Anne Rachel Aboyoyo Aboyoyo, Face à face

2017-12-30T12:06:16+01:00

 

Je mar­chais sur la route de mon âme
Je mar­chais vers le flot de mes peines
Je mar­chais sur le chemin de ma douleur,
A la ren­con­tre de mon être.
Dans la brume du matin
Lorsque s’ouvrait la gerbe de maïs
Et que tombait la rosée
A l’aube de la pleine matinée
Lorsque se for­mait la boule rose
A l’endroit où ciel et terre sem­blent se toucher
Au réveil des pies féeriques
Quand s’élevaient les voix des chré­tiens vers les cieux
Et que raison­nait l’angélus dans les chapelles
Lorsque s’ouvraient les pétales des fleurs
Et que les gerçait le vent
Lorsque mon corps sor­tait de l’engourdissement nocturne
Et que ma mar­mite bouil­lante s’accouplait avec mon esprit moribond
Le pas léger et les gestes fébriles
Je mar­chais vers le flot de mes peines
A la ren­con­tre de mon être.
A un détour du chemin je le croisai
Il me tint par la main et me conta :
Je suis la coque roulante l’épais brouillard
Qui voile l’entrée de ton être
Je suis la folle avoine du champ qu’a cul­tivée ta mère
Je suis la joie furtive
Le sourire amère
Les som­bres mat­inées de pleurs
De terreur
D’erreur
De malheur
Les pâles couch­ers de soleil de soupirs
De durs souvenirs
De brumeux avenirs
De vains repentirs
Les douloureux levers de soleil d’inquiétude
De lassitude
De qué­mande de mansuétude
A Celui qui promet les béatitudes…
Je suis le mort qui fait sa pro­pre veillée.
Je suis le gris-gris à la force anéantie
Je suis la rame à la puis­sance affaiblie
Je suis la mine boudeuse
Les envies dédaigneuses
La mor­sure venimeuse
Je suis la nuit houleuse de baisers
La femme que nul homme ne peut caser.
Je suis le roc séculaire
Je suis sans force musculaire
Je suis les mânes des ancêtres réincarnés
Je suis les yeux de l’au-delà et même leur nez
Je suis une hors-la loi
Je suis une sans foi
Un séide de l’absolu
J’ai grossi les coups de bâton.
Je suis par­fois aus­si vul­gaire qu’une putain
Mais servi­able comme un bon samaritain…

Et main­tenant,
Je ronge de songe ma vie d’éponge
Je danse la danse des sens en transe
Je marche sur les march­es de l’arche des patriarches
Je mange les anges des âges sages
Et je danse la danse des sens en transe.
Et mon être me disait :
J’aligne les roulis de mes lits avant le midi de ma vie
J’anime mes nuits des cris venant des nids de hiboux
Je décime les cimes de la gloire de cygnes sans soucis
Et j’aligne les roulis de mes lits avant le midi de ma vie
J’assiste à la mai­son des gazons
Je dors sur la toi­son des boissons
J’ovationne les matrones qui désillusionnent
Et j’assiste à la mois­son des gazons
Et j’attends patiem­ment le jour de mon déferrement.

Présentation de l’auteur

Anne Rachel Aboyoyo Aboyoyo

Anne  Rachel ABOYOYO ABOYOYO est Camer­ounaise.
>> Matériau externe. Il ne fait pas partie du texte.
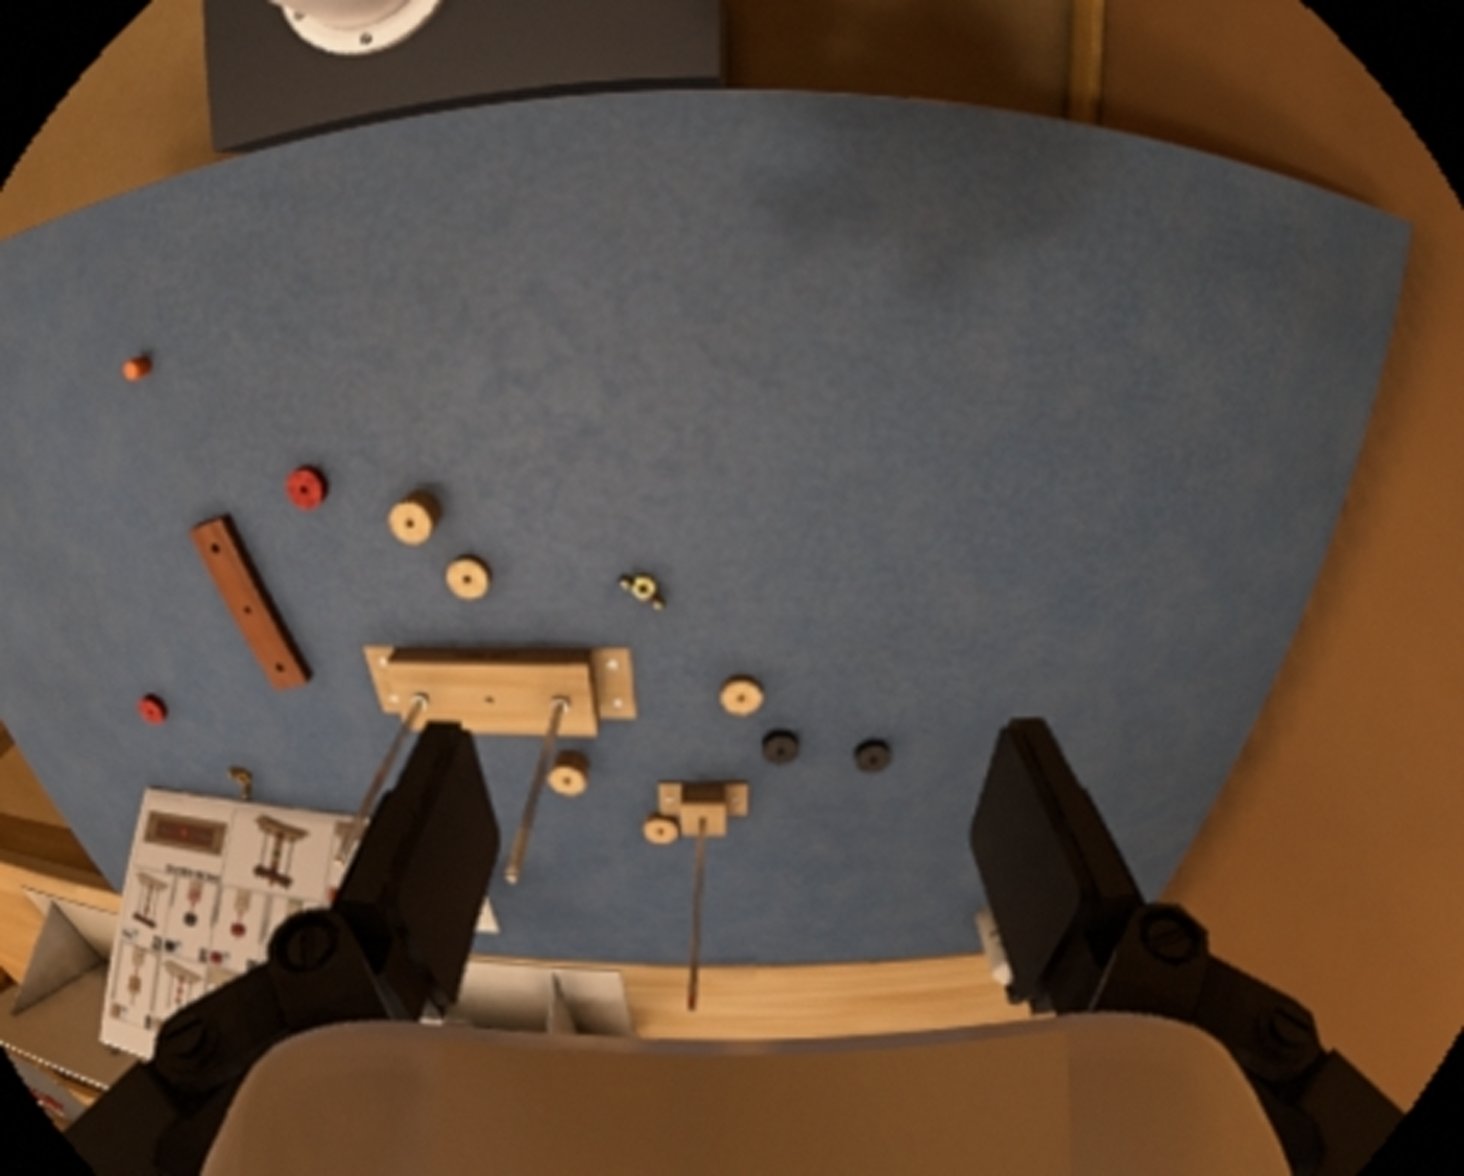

Licen­ciée ès let­tres mod­ernes français­es, étu­di­ante à l’Ecole Nor­male Supérieure de Maroua, elle est mem­bre de la Ronde des poètes du Camer­oun et a pub­lié ses pre­miers poèmes dans Bou­quet de cen­dre, antholo­gie de la poésie fémi­nine Camer­ounaise d’expression française (2007). Elle est l’auteure du recueil de poèmes inti­t­ulé Sen­teurs du cré­pus­cule (2011). Ses poèmes qui pren­nent racine dans la pro­fondeur sat­urni­enne de la déca­dence sont de longs thèmes élé­giaques qui baig­nent dans un lyrisme roman­tique dont le but majeur est la sug­ges­tion d’émotion.